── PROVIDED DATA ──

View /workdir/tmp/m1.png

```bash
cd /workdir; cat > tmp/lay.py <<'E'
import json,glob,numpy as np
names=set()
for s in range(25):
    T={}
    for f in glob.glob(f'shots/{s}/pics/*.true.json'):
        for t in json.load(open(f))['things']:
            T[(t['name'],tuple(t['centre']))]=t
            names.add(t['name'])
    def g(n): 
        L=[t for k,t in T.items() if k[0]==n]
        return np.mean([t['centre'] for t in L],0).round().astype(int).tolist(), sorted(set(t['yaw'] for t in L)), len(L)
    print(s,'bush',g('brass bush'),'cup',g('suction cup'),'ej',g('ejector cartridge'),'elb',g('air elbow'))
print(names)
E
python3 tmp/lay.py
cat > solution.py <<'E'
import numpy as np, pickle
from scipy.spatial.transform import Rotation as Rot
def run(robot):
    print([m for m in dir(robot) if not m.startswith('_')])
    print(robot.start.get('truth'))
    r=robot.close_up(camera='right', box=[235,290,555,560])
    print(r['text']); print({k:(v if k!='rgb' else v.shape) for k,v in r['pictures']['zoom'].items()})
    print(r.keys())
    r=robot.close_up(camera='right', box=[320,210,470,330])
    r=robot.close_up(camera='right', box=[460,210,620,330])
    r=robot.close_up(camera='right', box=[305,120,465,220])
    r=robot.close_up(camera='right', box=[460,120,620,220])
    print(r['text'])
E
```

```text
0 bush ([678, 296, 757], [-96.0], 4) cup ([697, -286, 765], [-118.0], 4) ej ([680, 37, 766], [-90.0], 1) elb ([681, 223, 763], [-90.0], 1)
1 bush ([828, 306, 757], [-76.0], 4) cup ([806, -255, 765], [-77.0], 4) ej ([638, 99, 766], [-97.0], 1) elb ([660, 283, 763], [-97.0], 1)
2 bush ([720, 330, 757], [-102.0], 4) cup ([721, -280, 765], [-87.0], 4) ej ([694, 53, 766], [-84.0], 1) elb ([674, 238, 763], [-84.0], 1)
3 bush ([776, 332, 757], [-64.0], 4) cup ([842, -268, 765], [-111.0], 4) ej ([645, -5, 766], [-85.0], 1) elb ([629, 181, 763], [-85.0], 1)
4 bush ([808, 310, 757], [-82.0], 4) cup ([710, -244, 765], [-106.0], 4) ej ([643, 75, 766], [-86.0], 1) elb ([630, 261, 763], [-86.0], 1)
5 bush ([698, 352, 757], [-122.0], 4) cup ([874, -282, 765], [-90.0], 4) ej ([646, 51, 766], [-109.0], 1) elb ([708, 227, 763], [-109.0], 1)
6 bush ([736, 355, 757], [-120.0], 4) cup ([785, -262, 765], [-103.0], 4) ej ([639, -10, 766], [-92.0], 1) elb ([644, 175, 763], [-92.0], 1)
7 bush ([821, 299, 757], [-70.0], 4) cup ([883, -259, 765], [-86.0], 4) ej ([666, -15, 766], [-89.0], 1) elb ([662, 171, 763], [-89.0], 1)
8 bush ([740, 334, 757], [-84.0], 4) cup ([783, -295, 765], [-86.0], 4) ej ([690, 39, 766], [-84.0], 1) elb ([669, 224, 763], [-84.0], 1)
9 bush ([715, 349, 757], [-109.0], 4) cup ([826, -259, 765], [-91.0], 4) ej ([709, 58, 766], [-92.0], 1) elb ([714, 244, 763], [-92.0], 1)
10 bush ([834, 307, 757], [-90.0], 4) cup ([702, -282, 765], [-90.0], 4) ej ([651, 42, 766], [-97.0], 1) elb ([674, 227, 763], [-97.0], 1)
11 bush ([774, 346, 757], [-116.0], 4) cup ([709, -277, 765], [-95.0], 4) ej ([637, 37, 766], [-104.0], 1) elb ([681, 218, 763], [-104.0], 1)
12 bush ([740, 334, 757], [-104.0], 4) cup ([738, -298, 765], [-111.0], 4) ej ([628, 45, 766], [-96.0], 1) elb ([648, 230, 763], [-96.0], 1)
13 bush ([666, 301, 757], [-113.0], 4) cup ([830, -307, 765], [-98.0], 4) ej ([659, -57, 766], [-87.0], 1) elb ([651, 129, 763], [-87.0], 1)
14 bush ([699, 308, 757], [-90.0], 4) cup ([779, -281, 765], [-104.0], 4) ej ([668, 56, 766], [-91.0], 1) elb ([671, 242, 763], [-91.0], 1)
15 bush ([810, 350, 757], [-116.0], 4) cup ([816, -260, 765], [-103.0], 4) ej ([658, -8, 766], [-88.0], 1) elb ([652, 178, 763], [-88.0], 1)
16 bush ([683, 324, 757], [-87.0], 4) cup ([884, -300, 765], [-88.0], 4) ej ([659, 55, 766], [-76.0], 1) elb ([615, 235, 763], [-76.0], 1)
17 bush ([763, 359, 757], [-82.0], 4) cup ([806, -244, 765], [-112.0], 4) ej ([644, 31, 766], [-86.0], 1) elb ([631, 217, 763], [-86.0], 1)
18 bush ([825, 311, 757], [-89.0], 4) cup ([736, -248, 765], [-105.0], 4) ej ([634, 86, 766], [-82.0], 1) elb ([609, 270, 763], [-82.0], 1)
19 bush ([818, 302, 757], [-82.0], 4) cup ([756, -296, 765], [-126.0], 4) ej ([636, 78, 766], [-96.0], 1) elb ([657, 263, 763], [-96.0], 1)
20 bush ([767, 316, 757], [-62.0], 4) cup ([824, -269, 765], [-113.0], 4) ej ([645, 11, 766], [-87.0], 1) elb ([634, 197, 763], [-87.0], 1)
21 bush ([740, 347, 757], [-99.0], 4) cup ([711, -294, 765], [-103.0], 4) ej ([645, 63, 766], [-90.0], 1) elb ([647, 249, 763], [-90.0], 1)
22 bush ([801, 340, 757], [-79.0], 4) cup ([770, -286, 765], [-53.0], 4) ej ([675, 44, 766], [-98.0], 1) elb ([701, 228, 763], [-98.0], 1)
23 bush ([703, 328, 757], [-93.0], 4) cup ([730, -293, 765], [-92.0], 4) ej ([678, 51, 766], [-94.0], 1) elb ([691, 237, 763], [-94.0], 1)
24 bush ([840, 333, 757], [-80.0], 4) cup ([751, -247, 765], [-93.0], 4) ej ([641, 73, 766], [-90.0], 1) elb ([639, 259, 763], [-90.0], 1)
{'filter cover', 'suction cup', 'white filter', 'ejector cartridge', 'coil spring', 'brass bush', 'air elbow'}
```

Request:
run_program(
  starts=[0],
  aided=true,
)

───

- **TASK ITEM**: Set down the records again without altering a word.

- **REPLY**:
View /workdir/tmp/m1.png

```bash
cd /workdir; cat > tmp/lay.py <<'E'
import json,glob,numpy as np
names=set()
for s in range(25):
    T={}
    for f in glob.glob(f'shots/{s}/pics/*.true.json'):
        for t in json.load(open(f))['things']:
            T[(t['name'],tuple(t['centre']))]=t
            names.add(t['name'])
    def g(n): 
        L=[t for k,t in T.items() if k[0]==n]
        return np.mean([t['centre'] for t in L],0).round().astype(int).tolist(), sorted(set(t['yaw'] for t in L)), len(L)
    print(s,'bush',g('brass bush'),'cup',g('suction cup'),'ej',g('ejector cartridge'),'elb',g('air elbow'))
print(names)
E
python3 tmp/lay.py
cat > solution.py <<'E'
import numpy as np, pickle
from scipy.spatial.transform import Rotation as Rot
def run(robot):
    print([m for m in dir(robot) if not m.startswith('_')])
    print(robot.start.get('truth'))
    r=robot.close_up(camera='right', box=[235,290,555,560])
    print(r['text']); print({k:(v if k!='rgb' else v.shape) for k,v in r['pictures']['zoom'].items()})
    print(r.keys())
    r=robot.close_up(camera='right', box=[320,210,470,330])
    r=robot.close_up(camera='right', box=[460,210,620,330])
    r=robot.close_up(camera='right', box=[305,120,465,220])
    r=robot.close_up(camera='right', box=[460,120,620,220])
    print(r['text'])
E
```

```text
0 bush ([678, 296, 757], [-96.0], 4) cup ([697, -286, 765], [-118.0], 4) ej ([680, 37, 766], [-90.0], 1) elb ([681, 223, 763], [-90.0], 1)
1 bush ([828, 306, 757], [-76.0], 4) cup ([806, -255, 765], [-77.0], 4) ej ([638, 99, 766], [-97.0], 1) elb ([660, 283, 763], [-97.0], 1)
2 bush ([720, 330, 757], [-102.0], 4) cup ([721, -280, 765], [-87.0], 4) ej ([694, 53, 766], [-84.0], 1) elb ([674, 238, 763], [-84.0], 1)
3 bush ([776, 332, 757], [-64.0], 4) cup ([842, -268, 765], [-111.0], 4) ej ([645, -5, 766], [-85.0], 1) elb ([629, 181, 763], [-85.0], 1)
4 bush ([808, 310, 757], [-82.0], 4) cup ([710, -244, 765], [-106.0], 4) ej ([643, 75, 766], [-86.0], 1) elb ([630, 261, 763], [-86.0], 1)
5 bush ([698, 352, 757], [-122.0], 4) cup ([874, -282, 765], [-90.0], 4) ej ([646, 51, 766], [-109.0], 1) elb ([708, 227, 763], [-109.0], 1)
6 bush ([736, 355, 757], [-120.0], 4) cup ([785, -262, 765], [-103.0], 4) ej ([639, -10, 766], [-92.0], 1) elb ([644, 175, 763], [-92.0], 1)
7 bush ([821, 299, 757], [-70.0], 4) cup ([883, -259, 765], [-86.0], 4) ej ([666, -15, 766], [-89.0], 1) elb ([662, 171, 763], [-89.0], 1)
8 bush ([740, 334, 757], [-84.0], 4) cup ([783, -295, 765], [-86.0], 4) ej ([690, 39, 766], [-84.0], 1) elb ([669, 224, 763], [-84.0], 1)
9 bush ([715, 349, 757], [-109.0], 4) cup ([826, -259, 765], [-91.0], 4) ej ([709, 58, 766], [-92.0], 1) elb ([714, 244, 763], [-92.0], 1)
10 bush ([834, 307, 757], [-90.0], 4) cup ([702, -282, 765], [-90.0], 4) ej ([651, 42, 766], [-97.0], 1) elb ([674, 227, 763], [-97.0], 1)
11 bush ([774, 346, 757], [-116.0], 4) cup ([709, -277, 765], [-95.0], 4) ej ([637, 37, 766], [-104.0], 1) elb ([681, 218, 763], [-104.0], 1)
12 bush ([740, 334, 757], [-104.0], 4) cup ([738, -298, 765], [-111.0], 4) ej ([628, 45, 766], [-96.0], 1) elb ([648, 230, 763], [-96.0], 1)
13 bush ([666, 301, 757], [-113.0], 4) cup ([830, -307, 765], [-98.0], 4) ej ([659, -57, 766], [-87.0], 1) elb ([651, 129, 763], [-87.0], 1)
14 bush ([699, 308, 757], [-90.0], 4) cup ([779, -281, 765], [-104.0], 4) ej ([668, 56, 766], [-91.0], 1) elb ([671, 242, 763], [-91.0], 1)
15 bush ([810, 350, 757], [-116.0], 4) cup ([816, -260, 765], [-103.0], 4) ej ([658, -8, 766], [-88.0], 1) elb ([652, 178, 763], [-88.0], 1)
16 bush ([683, 324, 757], [-87.0], 4) cup ([884, -300, 765], [-88.0], 4) ej ([659, 55, 766], [-76.0], 1) elb ([615, 235, 763], [-76.0], 1)
17 bush ([763, 359, 757], [-82.0], 4) cup ([806, -244, 765], [-112.0], 4) ej ([644, 31, 766], [-86.0], 1) elb ([631, 217, 763], [-86.0], 1)
18 bush ([825, 311, 757], [-89.0], 4) cup ([736, -248, 765], [-105.0], 4) ej ([634, 86, 766], [-82.0], 1) elb ([609, 270, 763], [-82.0], 1)
19 bush ([818, 302, 757], [-82.0], 4) cup ([756, -296, 765], [-126.0], 4) ej ([636, 78, 766], [-96.0], 1) elb ([657, 263, 763], [-96.0], 1)
20 bush ([767, 316, 757], [-62.0], 4) cup ([824, -269, 765], [-113.0], 4) ej ([645, 11, 766], [-87.0], 1) elb ([634, 197, 763], [-87.0], 1)
21 bush ([740, 347, 757], [-99.0], 4) cup ([711, -294, 765], [-103.0], 4) ej ([645, 63, 766], [-90.0], 1) elb ([647, 249, 763], [-90.0], 1)
22 bush ([801, 340, 757], [-79.0], 4) cup ([770, -286, 765], [-53.0], 4) ej ([675, 44, 766], [-98.0], 1) elb ([701, 228, 763], [-98.0], 1)
23 bush ([703, 328, 757], [-93.0], 4) cup ([730, -293, 765], [-92.0], 4) ej ([678, 51, 766], [-94.0], 1) elb ([691, 237, 763], [-94.0], 1)
24 bush ([840, 333, 757], [-80.0], 4) cup ([751, -247, 765], [-93.0], 4) ej ([641, 73, 766], [-90.0], 1) elb ([639, 259, 763], [-90.0], 1)
{'filter cover', 'suction cup', 'white filter', 'ejector cartridge', 'coil spring', 'brass bush', 'air elbow'}
```

Request:
run_program(
  starts=[0],
  aided=true,
)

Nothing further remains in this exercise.